I’m particularly pleased that this is a totally home-grown solution, developed by one of our employees and produced by another local company.”

So far KC claims to have installed 1,500 of the plates and thousands more will be targeted towards “the worst-affected locations over the next year“. It should also be said that BT’s network is not necessarily strictly comparable with KC’s and thus the same solution may not apply.

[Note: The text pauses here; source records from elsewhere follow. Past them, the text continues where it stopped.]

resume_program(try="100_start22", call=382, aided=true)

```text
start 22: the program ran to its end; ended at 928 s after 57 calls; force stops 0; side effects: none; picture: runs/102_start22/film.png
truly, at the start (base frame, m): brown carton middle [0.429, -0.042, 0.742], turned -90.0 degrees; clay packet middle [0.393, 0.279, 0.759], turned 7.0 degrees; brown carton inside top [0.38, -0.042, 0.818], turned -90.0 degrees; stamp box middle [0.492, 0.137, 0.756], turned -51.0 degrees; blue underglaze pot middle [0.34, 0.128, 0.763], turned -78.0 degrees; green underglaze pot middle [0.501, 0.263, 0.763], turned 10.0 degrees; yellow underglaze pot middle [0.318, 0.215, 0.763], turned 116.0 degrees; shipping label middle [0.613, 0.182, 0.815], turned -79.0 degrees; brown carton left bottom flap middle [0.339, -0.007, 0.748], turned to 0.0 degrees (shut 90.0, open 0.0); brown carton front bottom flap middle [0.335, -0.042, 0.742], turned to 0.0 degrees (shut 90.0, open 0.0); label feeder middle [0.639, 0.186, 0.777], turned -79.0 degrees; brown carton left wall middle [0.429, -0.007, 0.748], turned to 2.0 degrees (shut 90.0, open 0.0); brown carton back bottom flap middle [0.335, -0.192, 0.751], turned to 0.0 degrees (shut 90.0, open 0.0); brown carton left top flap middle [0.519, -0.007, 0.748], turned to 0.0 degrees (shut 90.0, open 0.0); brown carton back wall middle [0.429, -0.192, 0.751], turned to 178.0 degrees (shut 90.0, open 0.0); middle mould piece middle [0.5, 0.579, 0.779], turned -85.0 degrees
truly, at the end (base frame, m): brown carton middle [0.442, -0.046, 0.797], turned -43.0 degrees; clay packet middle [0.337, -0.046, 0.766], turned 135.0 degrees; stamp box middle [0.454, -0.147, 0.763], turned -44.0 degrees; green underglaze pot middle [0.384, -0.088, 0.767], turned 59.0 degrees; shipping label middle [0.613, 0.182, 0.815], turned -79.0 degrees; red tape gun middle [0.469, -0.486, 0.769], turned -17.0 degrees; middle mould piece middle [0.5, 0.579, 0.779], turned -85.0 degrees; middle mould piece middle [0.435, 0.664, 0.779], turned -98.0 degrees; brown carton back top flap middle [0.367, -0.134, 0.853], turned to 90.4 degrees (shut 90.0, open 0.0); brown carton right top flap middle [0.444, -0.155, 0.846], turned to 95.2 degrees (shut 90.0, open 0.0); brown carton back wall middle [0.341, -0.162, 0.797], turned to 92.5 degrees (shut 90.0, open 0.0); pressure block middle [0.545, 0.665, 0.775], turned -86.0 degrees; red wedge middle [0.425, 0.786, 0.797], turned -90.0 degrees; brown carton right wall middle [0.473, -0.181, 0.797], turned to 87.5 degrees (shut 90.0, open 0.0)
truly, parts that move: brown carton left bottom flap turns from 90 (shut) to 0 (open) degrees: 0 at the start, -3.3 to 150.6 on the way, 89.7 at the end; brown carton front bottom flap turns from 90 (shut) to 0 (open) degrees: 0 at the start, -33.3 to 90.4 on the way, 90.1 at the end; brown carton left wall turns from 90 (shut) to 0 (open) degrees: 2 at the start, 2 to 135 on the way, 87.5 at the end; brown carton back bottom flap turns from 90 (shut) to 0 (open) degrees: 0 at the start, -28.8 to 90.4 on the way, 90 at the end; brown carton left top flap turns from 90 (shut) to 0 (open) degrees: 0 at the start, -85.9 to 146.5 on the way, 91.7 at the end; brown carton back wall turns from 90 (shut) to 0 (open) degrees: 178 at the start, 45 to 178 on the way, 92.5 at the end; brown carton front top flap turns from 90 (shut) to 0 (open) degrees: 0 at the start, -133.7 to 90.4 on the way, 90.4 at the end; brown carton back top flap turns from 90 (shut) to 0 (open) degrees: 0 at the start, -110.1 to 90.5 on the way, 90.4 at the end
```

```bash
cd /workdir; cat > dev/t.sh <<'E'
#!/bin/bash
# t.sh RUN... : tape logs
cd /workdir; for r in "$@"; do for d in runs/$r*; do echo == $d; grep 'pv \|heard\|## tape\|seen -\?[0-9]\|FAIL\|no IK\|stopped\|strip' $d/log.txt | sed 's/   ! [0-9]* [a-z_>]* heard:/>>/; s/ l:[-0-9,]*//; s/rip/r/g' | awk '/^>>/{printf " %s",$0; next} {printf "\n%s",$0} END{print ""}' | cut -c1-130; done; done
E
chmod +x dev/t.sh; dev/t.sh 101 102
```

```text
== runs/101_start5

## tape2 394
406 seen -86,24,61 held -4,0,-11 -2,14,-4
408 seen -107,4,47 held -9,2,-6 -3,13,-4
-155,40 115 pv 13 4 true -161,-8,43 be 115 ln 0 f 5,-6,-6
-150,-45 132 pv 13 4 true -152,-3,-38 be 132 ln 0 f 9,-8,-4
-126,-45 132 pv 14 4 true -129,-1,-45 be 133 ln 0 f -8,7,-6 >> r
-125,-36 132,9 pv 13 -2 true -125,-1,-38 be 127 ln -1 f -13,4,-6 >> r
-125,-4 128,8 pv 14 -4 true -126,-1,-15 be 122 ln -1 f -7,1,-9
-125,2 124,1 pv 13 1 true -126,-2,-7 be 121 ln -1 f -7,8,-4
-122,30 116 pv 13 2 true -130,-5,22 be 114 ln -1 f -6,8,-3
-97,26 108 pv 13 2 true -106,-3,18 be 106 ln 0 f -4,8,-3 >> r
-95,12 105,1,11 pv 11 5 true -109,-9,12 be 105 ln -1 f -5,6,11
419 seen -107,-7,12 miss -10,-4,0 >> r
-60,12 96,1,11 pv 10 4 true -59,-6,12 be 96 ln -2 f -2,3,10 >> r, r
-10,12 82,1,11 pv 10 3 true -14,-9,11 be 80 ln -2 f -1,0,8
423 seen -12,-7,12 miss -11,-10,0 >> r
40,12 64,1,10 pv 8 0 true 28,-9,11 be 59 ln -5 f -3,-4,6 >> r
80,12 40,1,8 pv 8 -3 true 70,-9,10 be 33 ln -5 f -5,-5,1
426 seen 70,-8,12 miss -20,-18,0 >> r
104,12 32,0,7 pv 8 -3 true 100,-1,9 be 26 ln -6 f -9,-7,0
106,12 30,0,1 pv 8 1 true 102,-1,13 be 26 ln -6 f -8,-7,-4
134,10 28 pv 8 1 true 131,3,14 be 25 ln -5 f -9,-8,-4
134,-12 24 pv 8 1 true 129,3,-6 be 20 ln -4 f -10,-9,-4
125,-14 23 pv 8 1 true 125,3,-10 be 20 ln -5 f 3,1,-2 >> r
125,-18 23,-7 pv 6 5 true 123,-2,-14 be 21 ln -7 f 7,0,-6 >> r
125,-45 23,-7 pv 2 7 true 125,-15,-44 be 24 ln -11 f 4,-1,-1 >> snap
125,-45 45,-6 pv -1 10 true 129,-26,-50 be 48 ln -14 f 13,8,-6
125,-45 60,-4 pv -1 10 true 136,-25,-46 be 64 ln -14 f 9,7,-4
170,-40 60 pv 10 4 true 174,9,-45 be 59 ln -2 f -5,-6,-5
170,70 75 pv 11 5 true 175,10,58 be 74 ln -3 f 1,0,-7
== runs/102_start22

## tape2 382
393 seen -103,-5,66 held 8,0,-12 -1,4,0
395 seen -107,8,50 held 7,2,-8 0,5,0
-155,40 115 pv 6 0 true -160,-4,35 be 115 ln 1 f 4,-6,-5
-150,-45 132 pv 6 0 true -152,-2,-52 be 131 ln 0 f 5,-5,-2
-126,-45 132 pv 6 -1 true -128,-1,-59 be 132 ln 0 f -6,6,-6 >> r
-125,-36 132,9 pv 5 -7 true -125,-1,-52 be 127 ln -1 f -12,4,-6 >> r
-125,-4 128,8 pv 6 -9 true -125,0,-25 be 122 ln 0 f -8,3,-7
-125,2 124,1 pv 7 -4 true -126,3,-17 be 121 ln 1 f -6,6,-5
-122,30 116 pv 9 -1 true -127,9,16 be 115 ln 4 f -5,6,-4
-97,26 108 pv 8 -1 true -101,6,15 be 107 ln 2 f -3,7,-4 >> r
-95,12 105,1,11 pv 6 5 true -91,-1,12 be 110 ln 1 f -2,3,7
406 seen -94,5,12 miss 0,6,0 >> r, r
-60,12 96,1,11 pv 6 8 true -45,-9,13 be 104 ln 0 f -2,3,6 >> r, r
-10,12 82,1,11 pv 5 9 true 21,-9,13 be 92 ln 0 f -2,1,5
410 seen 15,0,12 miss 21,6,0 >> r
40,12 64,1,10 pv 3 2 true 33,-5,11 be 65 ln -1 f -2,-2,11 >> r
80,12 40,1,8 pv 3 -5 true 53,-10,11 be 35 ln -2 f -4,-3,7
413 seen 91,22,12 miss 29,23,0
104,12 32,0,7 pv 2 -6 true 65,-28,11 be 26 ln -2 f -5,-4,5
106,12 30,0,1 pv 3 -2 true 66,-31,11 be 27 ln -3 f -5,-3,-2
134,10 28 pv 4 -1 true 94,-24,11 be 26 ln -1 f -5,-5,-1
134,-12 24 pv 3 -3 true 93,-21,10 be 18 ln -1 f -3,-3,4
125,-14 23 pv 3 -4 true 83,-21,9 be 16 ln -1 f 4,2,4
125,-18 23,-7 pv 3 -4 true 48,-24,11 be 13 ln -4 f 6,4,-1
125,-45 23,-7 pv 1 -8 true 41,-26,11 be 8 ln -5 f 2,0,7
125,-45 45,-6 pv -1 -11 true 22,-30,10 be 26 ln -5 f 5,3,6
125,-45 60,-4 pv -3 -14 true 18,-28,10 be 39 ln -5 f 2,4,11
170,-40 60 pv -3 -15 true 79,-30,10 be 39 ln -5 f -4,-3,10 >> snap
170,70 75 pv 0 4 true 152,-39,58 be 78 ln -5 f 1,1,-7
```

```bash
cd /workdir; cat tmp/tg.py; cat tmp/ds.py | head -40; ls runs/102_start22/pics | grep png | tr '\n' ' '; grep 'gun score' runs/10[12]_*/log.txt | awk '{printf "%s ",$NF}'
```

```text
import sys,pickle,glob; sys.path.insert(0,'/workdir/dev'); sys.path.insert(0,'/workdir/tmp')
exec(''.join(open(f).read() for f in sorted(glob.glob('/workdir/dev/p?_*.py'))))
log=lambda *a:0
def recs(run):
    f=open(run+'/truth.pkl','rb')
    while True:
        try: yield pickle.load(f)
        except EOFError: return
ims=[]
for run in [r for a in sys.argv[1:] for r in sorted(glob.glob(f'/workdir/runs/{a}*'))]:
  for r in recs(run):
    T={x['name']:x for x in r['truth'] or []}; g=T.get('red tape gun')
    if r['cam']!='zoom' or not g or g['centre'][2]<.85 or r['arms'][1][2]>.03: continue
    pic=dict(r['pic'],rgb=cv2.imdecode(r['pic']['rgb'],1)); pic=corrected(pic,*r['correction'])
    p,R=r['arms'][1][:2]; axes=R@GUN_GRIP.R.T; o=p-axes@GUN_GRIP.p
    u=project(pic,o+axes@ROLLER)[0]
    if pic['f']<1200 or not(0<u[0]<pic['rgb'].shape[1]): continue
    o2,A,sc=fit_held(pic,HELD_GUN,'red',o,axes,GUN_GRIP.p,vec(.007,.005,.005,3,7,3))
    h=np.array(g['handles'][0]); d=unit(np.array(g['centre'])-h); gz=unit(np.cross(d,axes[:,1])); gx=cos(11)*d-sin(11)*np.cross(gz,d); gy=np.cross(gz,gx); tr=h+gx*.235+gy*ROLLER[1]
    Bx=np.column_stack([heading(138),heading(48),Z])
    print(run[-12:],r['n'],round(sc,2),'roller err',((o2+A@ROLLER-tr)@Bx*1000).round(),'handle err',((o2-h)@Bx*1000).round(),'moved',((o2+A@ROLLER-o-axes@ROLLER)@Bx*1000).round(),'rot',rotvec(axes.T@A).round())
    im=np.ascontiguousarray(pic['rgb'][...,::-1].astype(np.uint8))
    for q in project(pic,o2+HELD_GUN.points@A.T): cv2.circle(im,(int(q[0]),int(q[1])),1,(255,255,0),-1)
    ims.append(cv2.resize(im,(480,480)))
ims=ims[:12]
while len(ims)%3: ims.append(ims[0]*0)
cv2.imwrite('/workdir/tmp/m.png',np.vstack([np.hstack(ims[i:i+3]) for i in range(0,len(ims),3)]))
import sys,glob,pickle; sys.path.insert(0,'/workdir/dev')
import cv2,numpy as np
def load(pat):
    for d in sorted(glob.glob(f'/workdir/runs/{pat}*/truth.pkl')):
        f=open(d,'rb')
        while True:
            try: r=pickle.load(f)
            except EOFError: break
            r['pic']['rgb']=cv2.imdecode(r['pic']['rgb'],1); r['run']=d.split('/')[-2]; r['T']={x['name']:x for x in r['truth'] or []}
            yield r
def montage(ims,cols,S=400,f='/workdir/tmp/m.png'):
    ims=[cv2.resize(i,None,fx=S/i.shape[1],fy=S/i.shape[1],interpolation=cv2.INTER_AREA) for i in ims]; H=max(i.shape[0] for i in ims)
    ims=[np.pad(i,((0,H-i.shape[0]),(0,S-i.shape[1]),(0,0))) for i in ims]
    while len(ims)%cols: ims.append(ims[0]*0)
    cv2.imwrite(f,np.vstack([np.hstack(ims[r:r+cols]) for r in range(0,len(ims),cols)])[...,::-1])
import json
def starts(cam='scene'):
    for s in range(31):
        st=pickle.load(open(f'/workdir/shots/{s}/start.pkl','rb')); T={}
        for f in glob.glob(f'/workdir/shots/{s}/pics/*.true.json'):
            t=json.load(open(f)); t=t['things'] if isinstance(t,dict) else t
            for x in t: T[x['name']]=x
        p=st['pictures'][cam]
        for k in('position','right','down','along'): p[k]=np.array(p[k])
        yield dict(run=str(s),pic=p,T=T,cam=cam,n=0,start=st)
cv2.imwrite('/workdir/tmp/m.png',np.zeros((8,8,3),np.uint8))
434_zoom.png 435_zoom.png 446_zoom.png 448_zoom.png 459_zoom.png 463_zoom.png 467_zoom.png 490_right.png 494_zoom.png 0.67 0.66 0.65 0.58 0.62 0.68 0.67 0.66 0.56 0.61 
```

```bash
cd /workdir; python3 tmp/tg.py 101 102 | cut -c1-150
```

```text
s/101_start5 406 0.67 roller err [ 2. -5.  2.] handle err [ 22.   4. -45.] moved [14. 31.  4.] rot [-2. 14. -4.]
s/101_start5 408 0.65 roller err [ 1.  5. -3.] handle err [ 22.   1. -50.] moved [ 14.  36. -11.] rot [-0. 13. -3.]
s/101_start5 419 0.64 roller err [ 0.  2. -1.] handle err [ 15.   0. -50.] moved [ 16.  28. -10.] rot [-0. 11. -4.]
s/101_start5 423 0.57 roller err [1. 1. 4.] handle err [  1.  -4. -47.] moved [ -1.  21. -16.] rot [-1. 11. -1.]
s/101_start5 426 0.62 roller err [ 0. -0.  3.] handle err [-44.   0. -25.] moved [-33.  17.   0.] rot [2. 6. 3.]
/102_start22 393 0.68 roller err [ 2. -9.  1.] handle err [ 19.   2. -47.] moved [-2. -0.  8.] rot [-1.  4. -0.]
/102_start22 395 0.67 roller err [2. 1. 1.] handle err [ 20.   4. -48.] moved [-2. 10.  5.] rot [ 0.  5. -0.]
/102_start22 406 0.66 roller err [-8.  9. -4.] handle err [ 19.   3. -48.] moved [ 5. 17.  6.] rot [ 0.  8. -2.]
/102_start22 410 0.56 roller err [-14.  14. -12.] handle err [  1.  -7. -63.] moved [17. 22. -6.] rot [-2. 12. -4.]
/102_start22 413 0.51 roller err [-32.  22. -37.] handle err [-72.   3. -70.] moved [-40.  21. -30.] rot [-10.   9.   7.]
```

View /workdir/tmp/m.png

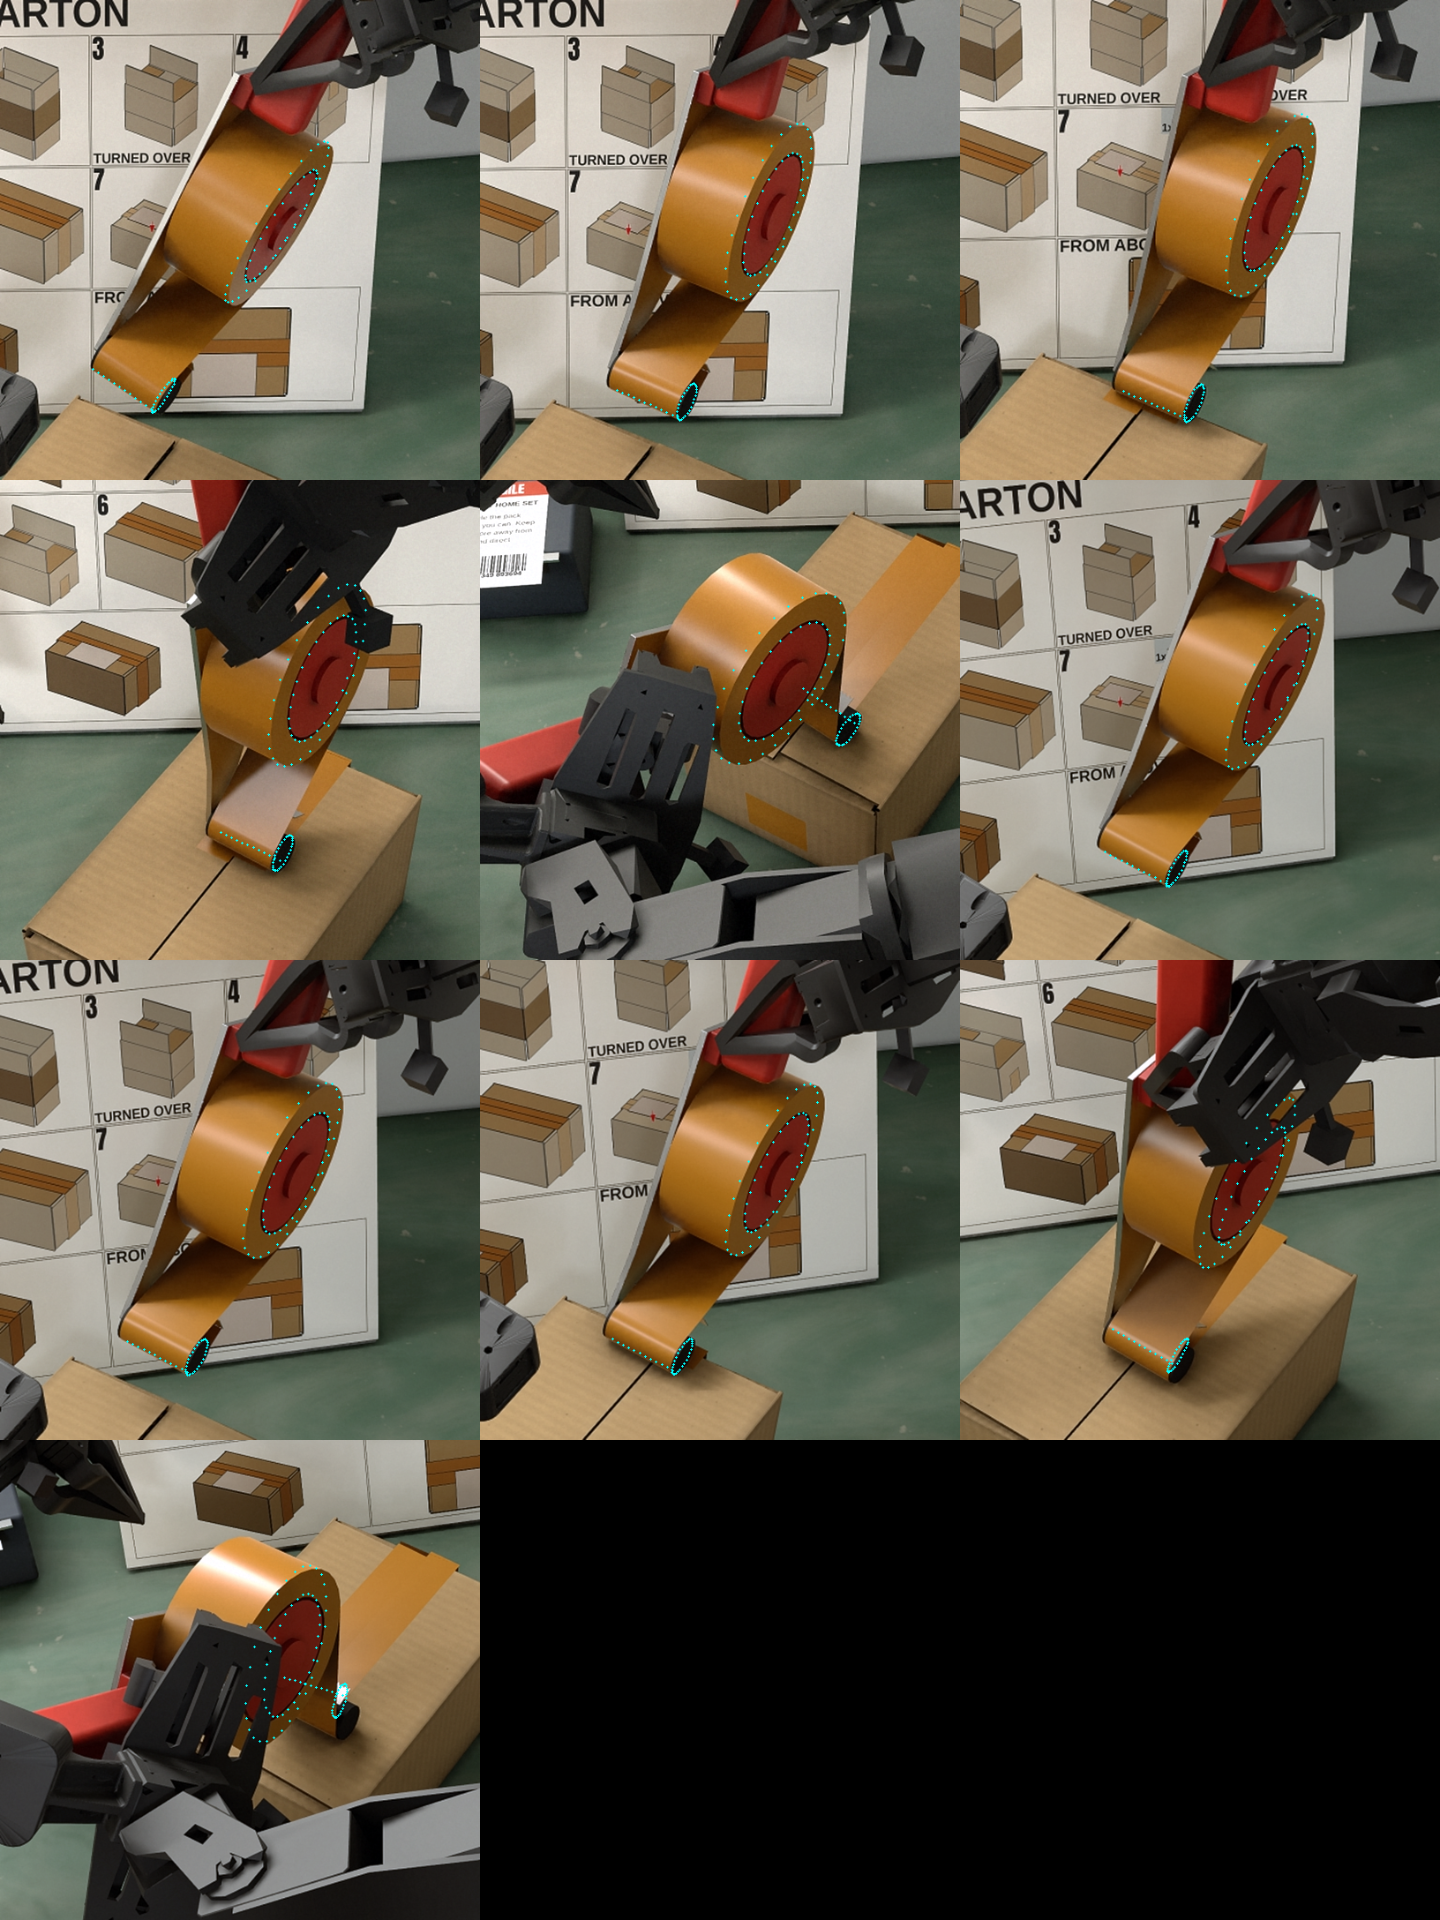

On top of that there can be other potential points where water could damage copper cables and thus we’d be surprised if this was a total solution to the overall problem. Never the less it’s good to see such a small but significant change, although critics would perhaps argue that an even better solution might be to replace the old copper with pure fibre optic lines (KC are busy doing that too but it’s not 100% fibre [FTTP and FTTC]).

Leave a Comment
1 Response
  1. Avatar Telecom Engineer says:

    Oh ick. I understand the principle but this is a bodge to fix a bodge, not such an issue for bt as any cables jointed behind the capping as described here at the house will have the top square removed and a proper connection box installed ontop on sight. The capping is used by bt but the method is to hide the cable behind the capping and take the ug feed into the rear of the master socket inside the house.
    Funnily enough though i did have an earth fault yesterday because someone had bodged by jointing behind the capping, fixed as described with a connection box and reterm, however its the first one ive had in 2 years, then again, this is not prevelant in our network round here.